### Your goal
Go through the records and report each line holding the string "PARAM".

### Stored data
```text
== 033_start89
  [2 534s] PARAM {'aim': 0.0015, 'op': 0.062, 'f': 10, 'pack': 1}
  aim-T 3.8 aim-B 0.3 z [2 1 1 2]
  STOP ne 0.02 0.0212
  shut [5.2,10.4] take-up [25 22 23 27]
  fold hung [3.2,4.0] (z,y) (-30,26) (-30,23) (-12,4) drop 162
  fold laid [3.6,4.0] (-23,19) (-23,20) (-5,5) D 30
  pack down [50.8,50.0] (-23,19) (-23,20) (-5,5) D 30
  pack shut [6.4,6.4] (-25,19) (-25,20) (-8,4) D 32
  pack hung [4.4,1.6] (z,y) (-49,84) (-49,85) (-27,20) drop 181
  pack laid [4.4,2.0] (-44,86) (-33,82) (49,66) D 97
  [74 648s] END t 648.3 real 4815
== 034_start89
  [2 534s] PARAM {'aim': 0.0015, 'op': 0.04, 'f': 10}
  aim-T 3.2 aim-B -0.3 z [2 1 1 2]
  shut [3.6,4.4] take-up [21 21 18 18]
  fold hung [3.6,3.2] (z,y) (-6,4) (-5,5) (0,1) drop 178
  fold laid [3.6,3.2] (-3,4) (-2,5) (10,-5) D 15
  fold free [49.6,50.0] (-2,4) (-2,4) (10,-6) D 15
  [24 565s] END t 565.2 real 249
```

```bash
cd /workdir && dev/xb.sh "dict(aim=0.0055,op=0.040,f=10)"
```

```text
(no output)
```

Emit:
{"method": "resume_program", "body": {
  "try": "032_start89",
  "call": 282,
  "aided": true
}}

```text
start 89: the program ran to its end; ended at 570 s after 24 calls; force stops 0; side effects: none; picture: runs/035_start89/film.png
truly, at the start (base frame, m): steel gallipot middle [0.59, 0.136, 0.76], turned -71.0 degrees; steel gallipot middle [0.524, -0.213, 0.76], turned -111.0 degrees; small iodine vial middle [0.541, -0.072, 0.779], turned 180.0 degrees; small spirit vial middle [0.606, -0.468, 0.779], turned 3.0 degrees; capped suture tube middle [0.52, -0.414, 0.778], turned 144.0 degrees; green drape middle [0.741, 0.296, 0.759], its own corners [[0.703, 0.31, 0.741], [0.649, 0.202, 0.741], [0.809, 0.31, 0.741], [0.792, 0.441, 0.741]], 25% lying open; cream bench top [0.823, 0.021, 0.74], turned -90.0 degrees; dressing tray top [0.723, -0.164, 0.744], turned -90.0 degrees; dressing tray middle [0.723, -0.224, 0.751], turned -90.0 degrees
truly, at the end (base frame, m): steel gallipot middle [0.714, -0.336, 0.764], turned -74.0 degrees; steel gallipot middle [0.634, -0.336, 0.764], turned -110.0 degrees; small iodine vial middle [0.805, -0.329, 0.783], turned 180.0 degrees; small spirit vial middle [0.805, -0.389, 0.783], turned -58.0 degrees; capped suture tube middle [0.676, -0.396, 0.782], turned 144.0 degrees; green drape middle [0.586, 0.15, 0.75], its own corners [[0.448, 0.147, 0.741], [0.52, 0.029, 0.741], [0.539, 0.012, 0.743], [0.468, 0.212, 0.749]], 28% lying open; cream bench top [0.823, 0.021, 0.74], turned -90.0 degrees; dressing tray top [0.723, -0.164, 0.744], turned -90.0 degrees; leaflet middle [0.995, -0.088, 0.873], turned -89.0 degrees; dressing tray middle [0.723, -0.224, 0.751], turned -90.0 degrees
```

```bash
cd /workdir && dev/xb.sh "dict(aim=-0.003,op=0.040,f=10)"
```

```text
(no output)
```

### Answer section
  [2 534s] PARAM {'aim': 0.0015, 'op': 0.062, 'f': 10, 'pack': 1}
  [2 534s] PARAM {'aim': 0.0015, 'op': 0.04, 'f': 10}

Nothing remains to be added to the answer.